Si l'enregistrement des sessions de coaching est utile pour la transcription et l'analyse des échanges, libre à chacun de positionner où bon lui semble le curseur du recours à l'IA. « Personnellement, je n'enregistre jamais mes sessions car cela peut être un facteur d'inhibition pour les coachs comme pour les coachés », illustre-t-elle. Mais quelle que soit la posture, elle souligne que l'essentiel est de conserver une éthique de pratique et de veiller à choisir des outils respectueux du cadre européen défini par l'IA Act.

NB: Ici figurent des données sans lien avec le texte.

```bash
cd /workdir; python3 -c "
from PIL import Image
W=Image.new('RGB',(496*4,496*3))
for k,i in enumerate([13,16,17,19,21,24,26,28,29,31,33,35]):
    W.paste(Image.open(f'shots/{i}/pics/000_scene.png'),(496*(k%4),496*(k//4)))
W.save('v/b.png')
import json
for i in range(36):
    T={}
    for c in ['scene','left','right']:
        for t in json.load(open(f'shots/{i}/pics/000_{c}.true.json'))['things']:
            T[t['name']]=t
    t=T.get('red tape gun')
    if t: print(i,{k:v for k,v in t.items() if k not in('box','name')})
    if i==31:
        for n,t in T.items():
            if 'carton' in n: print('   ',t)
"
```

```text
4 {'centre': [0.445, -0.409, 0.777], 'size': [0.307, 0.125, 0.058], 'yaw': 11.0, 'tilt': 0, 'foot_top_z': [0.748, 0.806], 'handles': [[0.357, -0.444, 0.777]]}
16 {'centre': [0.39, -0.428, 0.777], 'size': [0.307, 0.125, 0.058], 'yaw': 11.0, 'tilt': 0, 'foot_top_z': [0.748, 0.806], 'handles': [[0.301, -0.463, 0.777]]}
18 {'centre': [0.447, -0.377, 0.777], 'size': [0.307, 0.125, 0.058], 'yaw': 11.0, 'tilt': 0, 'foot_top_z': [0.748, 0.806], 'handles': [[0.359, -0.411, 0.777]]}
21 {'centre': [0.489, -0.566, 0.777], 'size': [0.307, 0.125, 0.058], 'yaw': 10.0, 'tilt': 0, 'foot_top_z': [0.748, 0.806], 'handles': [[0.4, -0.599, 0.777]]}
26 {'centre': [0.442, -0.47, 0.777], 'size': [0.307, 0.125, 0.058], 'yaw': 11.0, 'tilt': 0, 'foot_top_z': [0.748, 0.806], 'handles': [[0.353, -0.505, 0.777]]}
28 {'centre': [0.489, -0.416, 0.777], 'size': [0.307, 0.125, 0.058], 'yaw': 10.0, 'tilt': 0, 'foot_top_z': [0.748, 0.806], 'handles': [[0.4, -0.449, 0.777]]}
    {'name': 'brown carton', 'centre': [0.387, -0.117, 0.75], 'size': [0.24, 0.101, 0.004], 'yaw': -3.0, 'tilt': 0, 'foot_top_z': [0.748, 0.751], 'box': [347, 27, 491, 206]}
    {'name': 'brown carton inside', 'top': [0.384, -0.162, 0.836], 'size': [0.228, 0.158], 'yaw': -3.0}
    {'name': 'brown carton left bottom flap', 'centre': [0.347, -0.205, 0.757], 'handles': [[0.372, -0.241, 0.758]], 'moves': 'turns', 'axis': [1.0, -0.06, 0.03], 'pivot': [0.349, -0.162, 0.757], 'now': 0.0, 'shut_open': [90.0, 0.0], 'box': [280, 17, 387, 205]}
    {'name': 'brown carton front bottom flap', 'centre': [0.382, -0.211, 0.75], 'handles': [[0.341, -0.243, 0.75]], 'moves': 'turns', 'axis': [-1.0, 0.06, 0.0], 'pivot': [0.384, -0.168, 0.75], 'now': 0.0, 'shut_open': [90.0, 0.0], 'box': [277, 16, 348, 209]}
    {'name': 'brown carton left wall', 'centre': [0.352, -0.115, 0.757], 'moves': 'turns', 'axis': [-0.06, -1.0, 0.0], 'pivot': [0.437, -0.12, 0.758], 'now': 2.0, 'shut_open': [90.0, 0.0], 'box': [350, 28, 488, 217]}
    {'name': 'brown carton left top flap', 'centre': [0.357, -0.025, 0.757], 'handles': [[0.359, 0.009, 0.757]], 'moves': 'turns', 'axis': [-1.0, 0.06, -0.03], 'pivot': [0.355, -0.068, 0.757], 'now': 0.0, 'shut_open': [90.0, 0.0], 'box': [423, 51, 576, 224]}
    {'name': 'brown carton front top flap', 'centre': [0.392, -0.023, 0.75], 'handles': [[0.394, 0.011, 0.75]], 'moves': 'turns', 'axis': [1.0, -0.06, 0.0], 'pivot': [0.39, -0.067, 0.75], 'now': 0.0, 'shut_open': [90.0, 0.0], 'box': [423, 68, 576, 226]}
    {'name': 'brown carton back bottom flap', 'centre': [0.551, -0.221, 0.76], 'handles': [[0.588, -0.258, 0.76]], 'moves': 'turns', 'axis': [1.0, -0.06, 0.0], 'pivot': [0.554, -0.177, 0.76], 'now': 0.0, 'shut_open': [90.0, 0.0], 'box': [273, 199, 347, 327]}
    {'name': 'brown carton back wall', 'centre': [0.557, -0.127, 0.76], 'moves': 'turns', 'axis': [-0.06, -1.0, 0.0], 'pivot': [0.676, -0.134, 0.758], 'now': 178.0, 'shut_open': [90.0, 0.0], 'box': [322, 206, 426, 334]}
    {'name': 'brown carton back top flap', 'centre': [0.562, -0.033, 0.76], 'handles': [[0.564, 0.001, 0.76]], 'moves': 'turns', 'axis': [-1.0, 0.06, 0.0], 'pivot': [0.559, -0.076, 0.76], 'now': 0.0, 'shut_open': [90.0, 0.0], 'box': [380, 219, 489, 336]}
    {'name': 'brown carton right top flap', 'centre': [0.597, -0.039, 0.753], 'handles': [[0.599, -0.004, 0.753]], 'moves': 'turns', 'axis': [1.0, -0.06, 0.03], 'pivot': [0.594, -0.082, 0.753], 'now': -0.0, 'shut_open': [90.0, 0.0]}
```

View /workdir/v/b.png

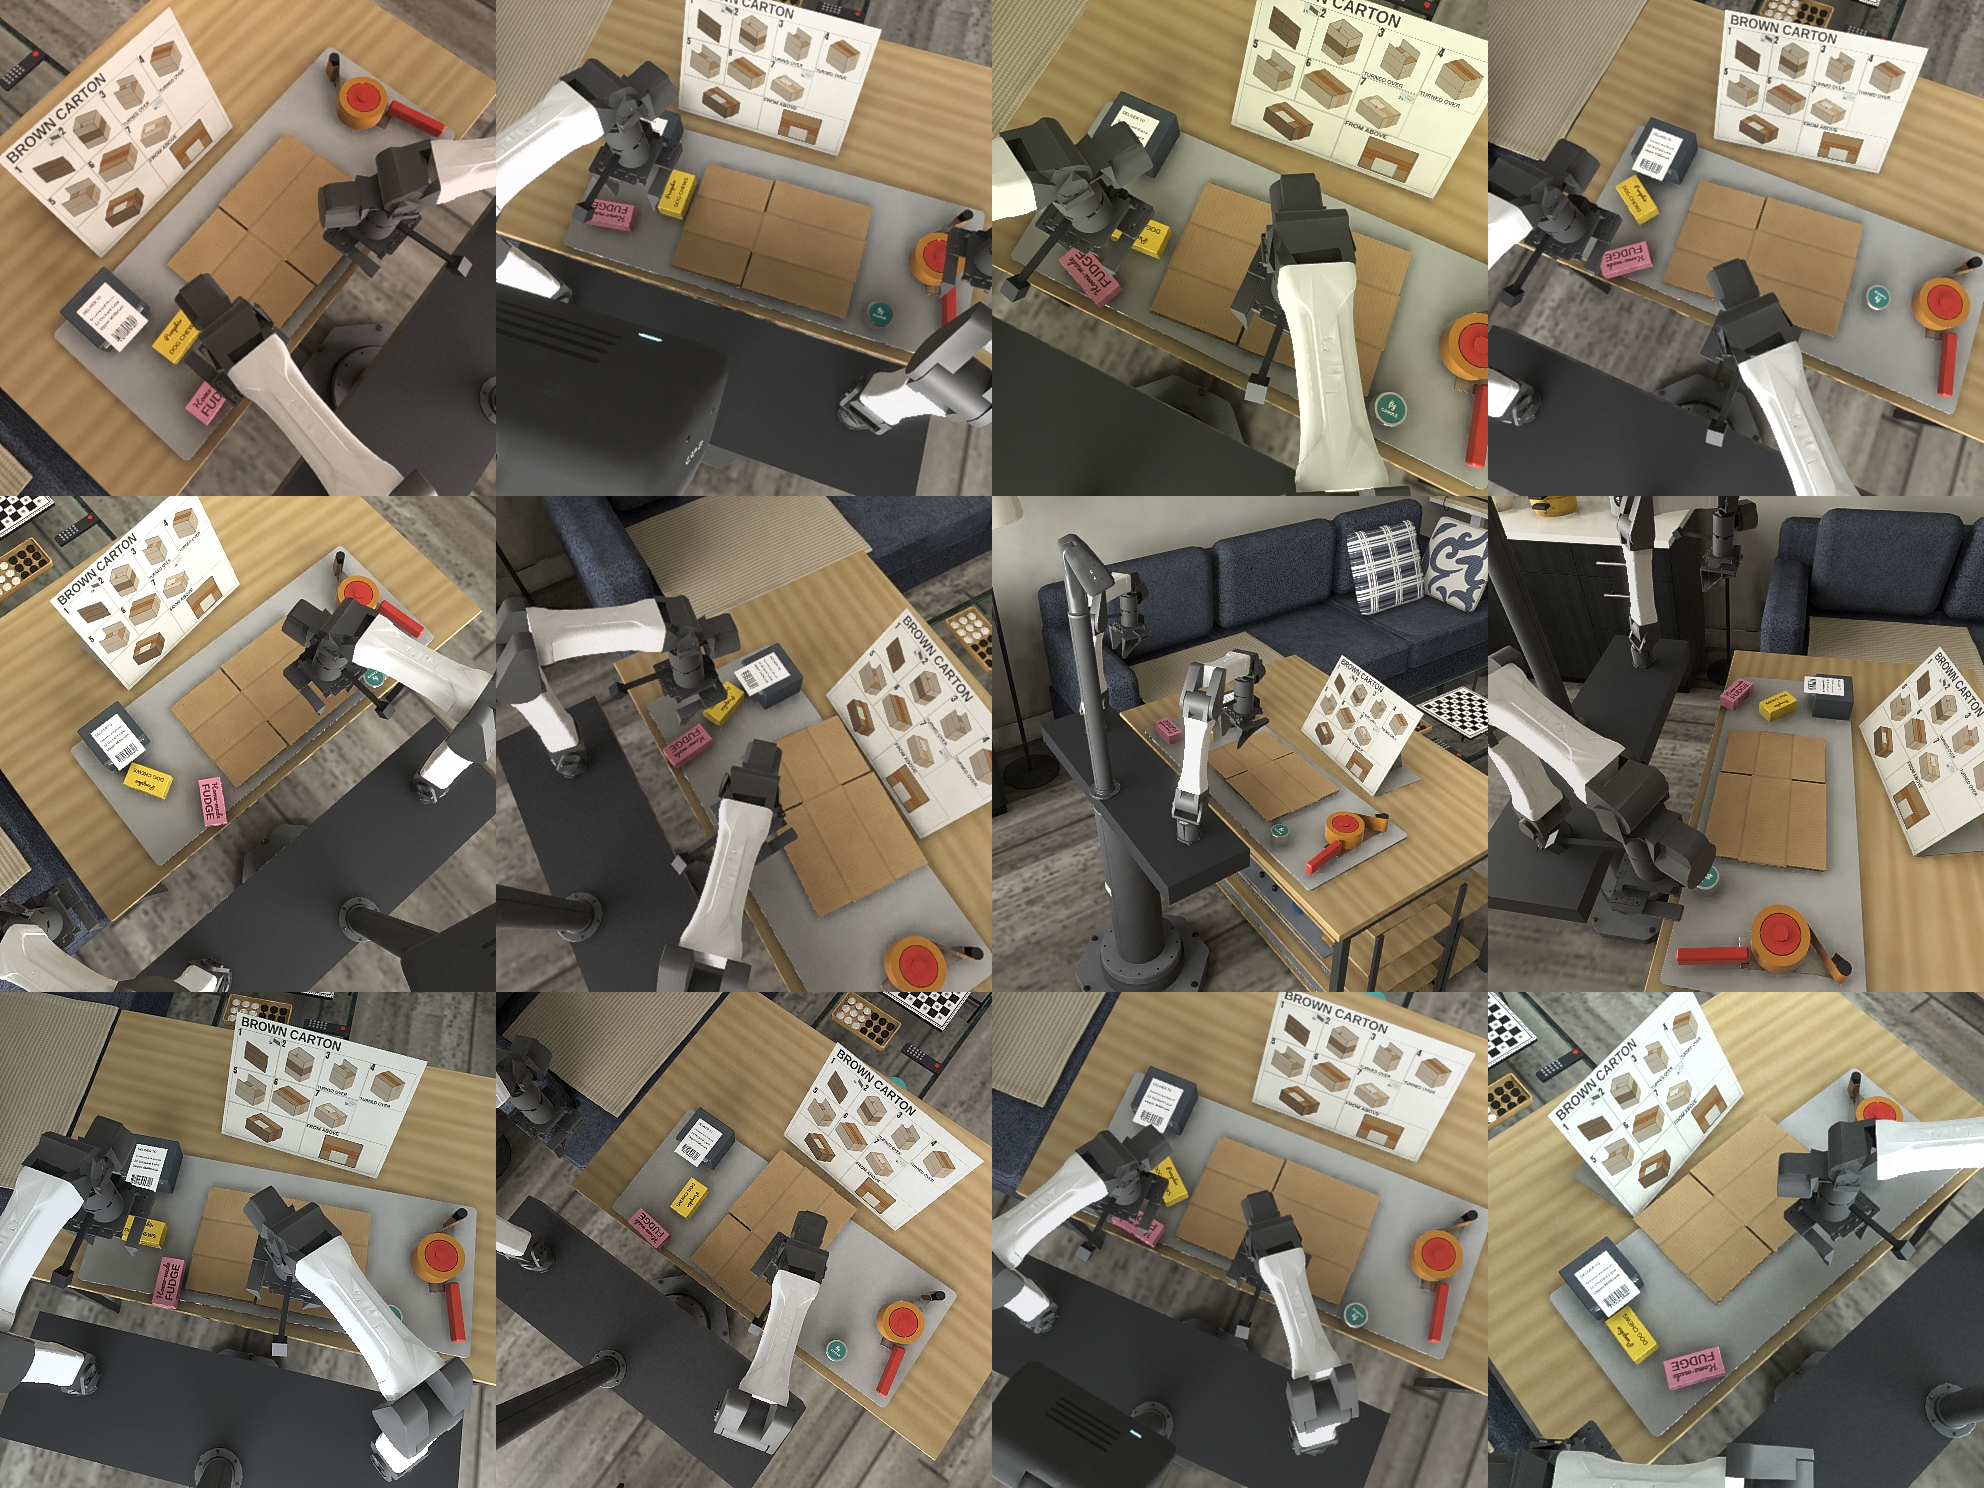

Alors que les solutions technologiques évoluent à marche forcée, Anna Gallotti pointe aussi l'importance de la formation continue et rappelle que chez ICF, le renouvellement de la certification – obligatoire tous les 3 ans – implique de prouver que l'on a suivi au moins 40 heures de formation sur la période.

À bon entendeur, ICF France organise ses journées de professionnalisation 2025 les 5 et 6 novembre prochains à Marseille sur le thème : « L'IA, alliée ou défi ? S'ouvrir au coaching de demain ». En savoir plus : coachfederation.fr/jpro-2025-lia-alliee-ou-defi-reinventer-le-coaching-pour-demain/

COMITÉ IA ICF
Co-présidé par Anna Gallotti, le Comité IA est le groupe de travail d'ICF dédié à l'intelligence artificielle. Créé il y a deux ans avec l'objectif d'alimenter une réflexion experte et de produire des recommandations de bonnes pratiques, le Comité IA bénéficie depuis mars 2025 d'une directrice de l'intelligence artificielle à temps plein en la personne de Susan Caesar. À charge pour elle de piloter la réflexion, de fédérer les initiatives dans le secteur du coaching IA et d'organiser l'activité de formation. Une première conférence aura lieu le 24 juillet 2025.